Er hat Qualitäten. Der Karikaturist des Berliner „Tagesspiegel“etwa liebt Spahns Kinn. Auf Klaus Stuttmanns Zeichnungen bricht es sich Bahn wie ein gepanzerter Dampfer im Eis. Nicht sehr viel anders hat Spahn Karriere gemacht.
Mit 22 saß er im Bundestag, mit 35 wurde er Staatssekretär und mit 38 Minister. Nicht, dass seine Parteifreundin und Kanzlerin Angela Merkel ihn wirklich in ihrem letzten Kabinett gewollt haben würde. Sie kam einfach nicht an ihm vorbei.

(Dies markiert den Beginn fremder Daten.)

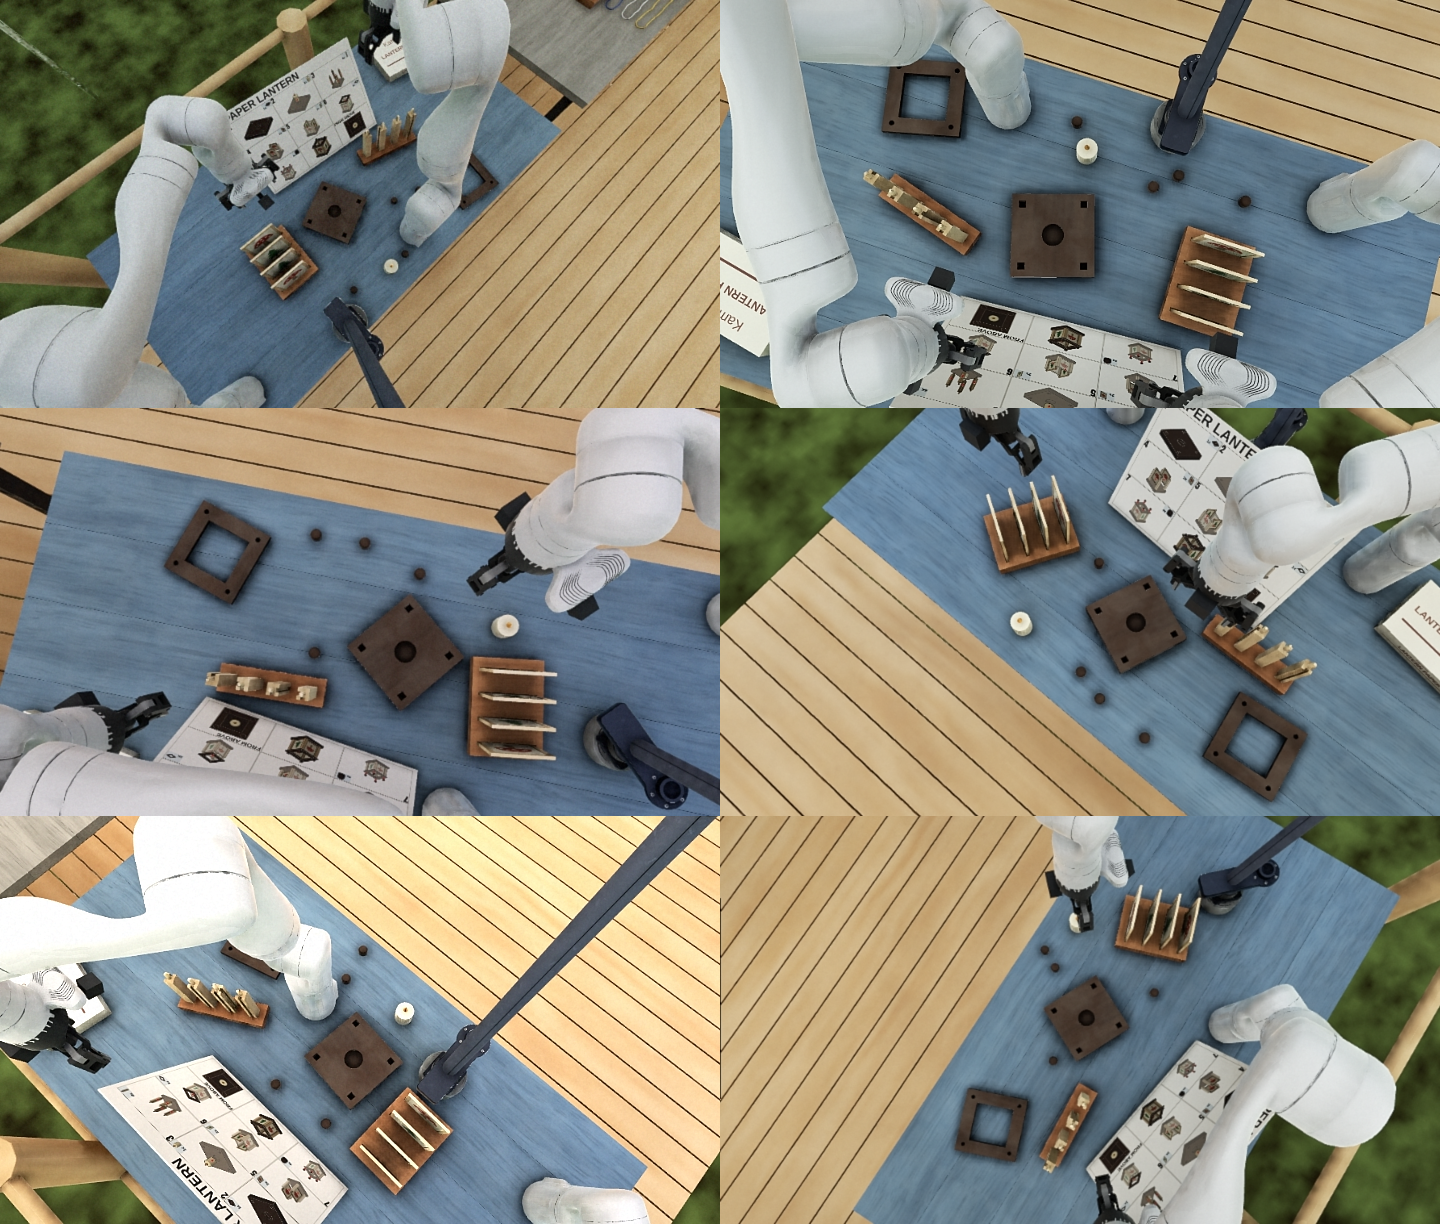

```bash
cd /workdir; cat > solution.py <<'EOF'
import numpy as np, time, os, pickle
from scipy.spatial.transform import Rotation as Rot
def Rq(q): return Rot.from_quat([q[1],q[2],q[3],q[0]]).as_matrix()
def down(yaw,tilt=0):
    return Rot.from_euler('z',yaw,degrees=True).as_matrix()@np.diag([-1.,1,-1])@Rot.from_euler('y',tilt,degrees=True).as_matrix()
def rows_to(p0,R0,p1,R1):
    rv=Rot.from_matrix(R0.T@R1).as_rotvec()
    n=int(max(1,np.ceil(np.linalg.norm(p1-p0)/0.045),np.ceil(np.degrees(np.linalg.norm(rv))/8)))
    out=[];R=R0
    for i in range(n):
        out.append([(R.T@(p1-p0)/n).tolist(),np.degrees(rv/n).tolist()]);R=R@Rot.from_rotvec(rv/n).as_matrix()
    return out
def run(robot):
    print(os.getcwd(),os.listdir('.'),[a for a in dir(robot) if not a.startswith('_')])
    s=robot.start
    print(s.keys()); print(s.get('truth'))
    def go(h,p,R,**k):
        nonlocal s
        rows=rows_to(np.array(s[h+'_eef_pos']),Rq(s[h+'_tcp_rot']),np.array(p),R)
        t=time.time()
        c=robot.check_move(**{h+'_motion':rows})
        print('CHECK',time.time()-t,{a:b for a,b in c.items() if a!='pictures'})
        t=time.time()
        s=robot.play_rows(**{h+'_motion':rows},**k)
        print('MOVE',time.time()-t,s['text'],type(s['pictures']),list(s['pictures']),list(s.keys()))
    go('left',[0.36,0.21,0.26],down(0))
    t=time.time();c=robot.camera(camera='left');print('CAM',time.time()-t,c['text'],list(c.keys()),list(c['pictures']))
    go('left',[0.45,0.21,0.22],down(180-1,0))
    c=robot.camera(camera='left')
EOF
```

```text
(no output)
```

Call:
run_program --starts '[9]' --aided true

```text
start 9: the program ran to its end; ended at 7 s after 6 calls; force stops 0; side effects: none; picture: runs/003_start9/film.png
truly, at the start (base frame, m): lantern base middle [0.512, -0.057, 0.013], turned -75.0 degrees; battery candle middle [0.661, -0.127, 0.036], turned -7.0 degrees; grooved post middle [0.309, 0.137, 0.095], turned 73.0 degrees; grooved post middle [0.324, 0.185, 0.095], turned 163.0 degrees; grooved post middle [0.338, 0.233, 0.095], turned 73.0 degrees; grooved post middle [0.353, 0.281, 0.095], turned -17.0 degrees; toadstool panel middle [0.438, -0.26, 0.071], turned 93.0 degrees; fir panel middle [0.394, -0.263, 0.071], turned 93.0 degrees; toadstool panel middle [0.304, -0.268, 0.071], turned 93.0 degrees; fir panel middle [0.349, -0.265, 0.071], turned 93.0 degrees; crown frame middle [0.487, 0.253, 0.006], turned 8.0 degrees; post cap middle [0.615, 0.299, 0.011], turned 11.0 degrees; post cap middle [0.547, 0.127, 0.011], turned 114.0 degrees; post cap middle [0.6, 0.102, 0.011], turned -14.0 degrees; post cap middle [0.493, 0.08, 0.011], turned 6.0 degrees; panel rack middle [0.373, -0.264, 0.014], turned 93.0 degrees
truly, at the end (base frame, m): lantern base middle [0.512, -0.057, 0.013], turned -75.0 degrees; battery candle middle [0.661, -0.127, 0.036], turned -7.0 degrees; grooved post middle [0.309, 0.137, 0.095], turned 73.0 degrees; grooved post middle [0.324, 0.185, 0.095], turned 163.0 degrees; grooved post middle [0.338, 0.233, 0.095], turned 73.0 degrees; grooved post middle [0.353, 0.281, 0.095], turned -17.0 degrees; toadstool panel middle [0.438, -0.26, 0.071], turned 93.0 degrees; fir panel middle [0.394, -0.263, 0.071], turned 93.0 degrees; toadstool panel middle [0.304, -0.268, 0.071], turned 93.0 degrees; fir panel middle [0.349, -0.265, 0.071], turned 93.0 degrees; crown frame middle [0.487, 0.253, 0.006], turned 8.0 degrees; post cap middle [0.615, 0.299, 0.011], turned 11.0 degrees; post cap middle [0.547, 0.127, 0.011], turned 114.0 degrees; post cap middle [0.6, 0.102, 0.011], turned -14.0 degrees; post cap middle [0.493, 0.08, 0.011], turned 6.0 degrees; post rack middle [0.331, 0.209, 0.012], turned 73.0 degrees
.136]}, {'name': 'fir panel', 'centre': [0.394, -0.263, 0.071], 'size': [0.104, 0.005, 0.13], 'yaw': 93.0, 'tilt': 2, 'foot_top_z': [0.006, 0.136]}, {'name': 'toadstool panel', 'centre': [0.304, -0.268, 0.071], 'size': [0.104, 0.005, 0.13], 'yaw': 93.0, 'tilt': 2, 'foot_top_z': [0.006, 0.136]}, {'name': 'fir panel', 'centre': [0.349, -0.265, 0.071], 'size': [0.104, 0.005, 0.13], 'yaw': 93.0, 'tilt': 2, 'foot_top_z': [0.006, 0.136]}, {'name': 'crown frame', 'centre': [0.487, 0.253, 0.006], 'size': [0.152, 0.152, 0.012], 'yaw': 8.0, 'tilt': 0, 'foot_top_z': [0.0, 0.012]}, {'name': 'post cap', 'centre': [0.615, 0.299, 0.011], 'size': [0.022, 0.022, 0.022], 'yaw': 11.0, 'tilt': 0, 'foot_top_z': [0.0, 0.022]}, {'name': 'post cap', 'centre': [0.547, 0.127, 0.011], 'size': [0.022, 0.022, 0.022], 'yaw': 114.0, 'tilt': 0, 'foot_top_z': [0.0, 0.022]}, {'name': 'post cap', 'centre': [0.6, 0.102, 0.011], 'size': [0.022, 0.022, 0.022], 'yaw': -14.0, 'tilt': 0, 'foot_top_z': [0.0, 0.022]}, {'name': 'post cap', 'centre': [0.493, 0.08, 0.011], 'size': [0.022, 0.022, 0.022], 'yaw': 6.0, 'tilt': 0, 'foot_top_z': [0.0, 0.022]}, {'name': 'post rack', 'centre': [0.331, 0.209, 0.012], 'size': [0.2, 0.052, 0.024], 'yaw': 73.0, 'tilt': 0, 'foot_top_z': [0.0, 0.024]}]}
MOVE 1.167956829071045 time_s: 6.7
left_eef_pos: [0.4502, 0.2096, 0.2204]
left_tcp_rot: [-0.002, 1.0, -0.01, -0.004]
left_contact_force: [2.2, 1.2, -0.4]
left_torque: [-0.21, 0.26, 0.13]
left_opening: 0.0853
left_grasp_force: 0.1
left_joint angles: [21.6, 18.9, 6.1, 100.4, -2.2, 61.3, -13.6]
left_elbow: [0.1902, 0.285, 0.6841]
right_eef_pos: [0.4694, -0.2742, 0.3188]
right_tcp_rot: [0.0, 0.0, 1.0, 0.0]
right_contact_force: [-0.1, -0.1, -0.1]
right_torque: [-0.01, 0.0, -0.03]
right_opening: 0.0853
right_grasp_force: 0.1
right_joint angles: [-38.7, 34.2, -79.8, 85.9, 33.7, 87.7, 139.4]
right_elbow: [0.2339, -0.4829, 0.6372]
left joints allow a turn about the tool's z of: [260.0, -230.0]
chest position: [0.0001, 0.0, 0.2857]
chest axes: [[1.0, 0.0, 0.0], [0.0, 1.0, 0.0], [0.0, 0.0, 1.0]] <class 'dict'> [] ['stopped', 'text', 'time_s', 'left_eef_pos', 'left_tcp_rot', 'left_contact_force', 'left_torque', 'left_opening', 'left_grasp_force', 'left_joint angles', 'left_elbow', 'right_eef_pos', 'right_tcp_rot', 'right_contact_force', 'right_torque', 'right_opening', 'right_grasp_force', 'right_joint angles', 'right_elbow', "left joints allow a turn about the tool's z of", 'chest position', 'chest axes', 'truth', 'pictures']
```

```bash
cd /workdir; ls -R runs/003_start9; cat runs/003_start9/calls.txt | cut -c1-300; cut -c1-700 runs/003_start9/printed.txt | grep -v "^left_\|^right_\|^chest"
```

Als dann die Pandemie begann, lobte sie ihn. Öffentlich. „Einen tollen Job“mache er, man arbeite „im Kabinett immer super zusammen“. Das war am 11. März 2020 – und aktuell dürfte Spahn das mit der Kooperation
ganz anders sehen. Erst am Montag wieder hat Merkel ihm die Tour vermasselt. Wegen unzulänglicher Vorbereitung stoppte sie die Schnelltests, die er für 1. März versprochen hatte.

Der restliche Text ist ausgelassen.